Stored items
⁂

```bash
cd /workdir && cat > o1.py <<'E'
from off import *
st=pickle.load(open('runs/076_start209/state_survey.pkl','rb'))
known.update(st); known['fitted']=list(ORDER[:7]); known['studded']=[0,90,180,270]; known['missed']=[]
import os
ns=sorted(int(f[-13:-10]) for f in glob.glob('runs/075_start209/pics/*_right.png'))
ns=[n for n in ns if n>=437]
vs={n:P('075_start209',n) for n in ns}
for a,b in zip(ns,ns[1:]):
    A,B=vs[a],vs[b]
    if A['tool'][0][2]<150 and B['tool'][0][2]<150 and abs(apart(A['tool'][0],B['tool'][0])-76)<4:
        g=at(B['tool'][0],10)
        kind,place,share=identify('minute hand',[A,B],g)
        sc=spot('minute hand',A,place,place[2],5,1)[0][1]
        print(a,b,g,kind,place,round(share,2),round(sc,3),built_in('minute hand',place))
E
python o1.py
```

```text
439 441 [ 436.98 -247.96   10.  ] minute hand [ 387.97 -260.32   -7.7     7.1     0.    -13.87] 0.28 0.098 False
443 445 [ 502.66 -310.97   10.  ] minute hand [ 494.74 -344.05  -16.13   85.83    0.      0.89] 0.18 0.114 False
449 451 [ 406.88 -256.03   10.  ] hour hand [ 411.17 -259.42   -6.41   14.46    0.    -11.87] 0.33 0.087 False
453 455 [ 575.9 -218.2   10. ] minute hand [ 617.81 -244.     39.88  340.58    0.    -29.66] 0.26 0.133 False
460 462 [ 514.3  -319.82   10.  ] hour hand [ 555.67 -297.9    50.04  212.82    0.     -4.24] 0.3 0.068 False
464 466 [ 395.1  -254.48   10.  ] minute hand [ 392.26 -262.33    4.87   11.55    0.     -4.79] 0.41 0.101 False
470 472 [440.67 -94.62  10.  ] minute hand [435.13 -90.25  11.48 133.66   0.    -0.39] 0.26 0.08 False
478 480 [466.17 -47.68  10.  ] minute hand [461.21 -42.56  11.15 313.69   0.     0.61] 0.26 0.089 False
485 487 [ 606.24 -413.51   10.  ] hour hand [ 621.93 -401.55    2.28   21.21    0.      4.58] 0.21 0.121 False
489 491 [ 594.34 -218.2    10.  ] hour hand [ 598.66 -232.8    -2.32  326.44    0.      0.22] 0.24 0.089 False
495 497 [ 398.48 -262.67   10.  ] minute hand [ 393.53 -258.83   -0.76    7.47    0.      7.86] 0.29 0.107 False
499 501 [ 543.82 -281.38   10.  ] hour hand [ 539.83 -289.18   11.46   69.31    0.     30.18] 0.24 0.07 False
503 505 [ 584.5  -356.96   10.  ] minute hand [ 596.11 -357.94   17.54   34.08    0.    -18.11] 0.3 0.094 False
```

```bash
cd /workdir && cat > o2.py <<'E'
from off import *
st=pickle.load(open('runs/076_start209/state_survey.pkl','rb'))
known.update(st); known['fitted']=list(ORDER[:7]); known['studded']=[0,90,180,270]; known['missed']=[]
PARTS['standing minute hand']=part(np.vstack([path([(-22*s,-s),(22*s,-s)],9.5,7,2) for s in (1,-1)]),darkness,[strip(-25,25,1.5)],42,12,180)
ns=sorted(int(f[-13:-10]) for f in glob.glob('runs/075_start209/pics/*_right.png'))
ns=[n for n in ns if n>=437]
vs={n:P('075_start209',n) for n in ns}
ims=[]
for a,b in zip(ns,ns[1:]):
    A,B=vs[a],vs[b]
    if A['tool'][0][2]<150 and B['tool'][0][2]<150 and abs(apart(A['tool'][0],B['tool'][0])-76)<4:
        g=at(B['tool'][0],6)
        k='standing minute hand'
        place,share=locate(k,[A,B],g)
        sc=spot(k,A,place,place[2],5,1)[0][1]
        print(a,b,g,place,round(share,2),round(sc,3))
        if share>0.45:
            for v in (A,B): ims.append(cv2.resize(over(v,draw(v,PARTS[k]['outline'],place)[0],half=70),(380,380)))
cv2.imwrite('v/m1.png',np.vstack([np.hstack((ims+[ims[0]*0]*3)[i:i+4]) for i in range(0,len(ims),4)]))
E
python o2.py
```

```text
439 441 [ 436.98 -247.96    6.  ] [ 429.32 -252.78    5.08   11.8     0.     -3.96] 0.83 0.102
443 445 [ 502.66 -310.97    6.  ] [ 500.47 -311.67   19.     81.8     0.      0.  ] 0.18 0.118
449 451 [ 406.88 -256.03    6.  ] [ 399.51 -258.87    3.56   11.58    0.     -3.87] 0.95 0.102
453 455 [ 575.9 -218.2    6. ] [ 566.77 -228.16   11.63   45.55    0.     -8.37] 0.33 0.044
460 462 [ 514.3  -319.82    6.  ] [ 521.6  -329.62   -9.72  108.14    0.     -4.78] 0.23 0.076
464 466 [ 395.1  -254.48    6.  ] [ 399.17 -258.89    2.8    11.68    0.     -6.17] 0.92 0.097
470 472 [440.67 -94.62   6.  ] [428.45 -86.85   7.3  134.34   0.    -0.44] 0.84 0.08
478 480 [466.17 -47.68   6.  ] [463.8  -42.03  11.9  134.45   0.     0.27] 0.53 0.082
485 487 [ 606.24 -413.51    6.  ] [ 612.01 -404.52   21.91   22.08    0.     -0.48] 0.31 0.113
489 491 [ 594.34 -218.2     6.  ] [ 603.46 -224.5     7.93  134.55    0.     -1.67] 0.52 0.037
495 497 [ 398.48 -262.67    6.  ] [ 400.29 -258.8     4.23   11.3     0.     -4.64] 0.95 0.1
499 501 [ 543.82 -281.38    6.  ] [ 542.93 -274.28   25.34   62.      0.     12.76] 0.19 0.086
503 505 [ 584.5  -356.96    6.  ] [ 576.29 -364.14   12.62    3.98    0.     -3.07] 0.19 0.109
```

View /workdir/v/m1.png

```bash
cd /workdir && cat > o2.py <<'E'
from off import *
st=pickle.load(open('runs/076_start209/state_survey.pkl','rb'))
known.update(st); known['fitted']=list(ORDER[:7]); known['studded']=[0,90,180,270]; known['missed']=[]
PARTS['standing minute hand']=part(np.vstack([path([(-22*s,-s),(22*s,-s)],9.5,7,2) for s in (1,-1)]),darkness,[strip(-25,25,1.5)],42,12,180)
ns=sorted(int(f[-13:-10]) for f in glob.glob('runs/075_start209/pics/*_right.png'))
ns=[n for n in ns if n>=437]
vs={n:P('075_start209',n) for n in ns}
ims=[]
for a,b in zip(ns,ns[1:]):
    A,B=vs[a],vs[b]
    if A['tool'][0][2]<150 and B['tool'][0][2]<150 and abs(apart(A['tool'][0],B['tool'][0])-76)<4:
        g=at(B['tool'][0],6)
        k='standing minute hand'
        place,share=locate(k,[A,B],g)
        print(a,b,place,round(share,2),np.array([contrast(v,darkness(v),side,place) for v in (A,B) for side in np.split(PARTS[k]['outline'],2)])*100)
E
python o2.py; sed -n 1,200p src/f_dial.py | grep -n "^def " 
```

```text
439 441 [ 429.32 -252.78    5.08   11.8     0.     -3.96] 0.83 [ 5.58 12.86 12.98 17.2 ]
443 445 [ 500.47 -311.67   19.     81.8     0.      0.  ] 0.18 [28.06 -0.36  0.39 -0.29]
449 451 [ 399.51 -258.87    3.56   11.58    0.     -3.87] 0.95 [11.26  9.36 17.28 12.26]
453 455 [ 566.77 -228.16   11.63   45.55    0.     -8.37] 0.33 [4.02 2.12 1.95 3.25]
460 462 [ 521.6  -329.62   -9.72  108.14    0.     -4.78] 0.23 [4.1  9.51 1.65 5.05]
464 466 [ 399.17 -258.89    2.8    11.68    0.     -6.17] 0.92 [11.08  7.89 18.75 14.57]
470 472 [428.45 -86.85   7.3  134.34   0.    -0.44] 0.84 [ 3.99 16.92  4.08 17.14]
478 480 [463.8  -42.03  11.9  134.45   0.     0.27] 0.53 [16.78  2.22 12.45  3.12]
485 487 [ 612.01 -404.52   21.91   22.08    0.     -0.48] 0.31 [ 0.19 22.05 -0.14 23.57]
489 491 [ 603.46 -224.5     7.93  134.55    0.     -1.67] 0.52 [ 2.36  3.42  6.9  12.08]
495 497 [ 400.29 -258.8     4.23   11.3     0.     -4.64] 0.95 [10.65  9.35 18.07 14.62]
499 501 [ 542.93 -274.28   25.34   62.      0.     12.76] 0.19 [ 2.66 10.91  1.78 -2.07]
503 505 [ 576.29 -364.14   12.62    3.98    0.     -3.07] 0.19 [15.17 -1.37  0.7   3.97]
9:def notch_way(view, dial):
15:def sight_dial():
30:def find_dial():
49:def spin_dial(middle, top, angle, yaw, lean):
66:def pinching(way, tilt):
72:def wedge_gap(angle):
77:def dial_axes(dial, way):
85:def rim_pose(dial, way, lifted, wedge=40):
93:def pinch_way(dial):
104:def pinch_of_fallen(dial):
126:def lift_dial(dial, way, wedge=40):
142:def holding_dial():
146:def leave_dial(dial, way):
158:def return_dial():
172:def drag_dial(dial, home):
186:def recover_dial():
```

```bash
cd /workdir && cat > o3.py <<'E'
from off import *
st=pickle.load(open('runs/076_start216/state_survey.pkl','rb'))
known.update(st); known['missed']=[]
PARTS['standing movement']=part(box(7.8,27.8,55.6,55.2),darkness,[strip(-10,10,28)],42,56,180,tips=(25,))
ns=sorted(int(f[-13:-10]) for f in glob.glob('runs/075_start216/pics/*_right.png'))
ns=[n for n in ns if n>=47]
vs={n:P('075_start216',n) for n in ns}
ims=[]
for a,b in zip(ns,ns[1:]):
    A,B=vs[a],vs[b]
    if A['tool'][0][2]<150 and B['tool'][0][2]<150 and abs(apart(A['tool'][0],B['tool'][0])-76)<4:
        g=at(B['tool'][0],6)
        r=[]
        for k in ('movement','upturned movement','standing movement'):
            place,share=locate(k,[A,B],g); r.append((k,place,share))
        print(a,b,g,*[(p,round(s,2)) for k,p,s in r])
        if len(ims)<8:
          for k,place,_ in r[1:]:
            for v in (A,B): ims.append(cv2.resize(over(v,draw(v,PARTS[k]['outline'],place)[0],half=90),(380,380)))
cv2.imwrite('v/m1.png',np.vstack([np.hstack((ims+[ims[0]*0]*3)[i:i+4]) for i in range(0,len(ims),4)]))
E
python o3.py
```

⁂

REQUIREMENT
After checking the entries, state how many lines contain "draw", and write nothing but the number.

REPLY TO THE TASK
2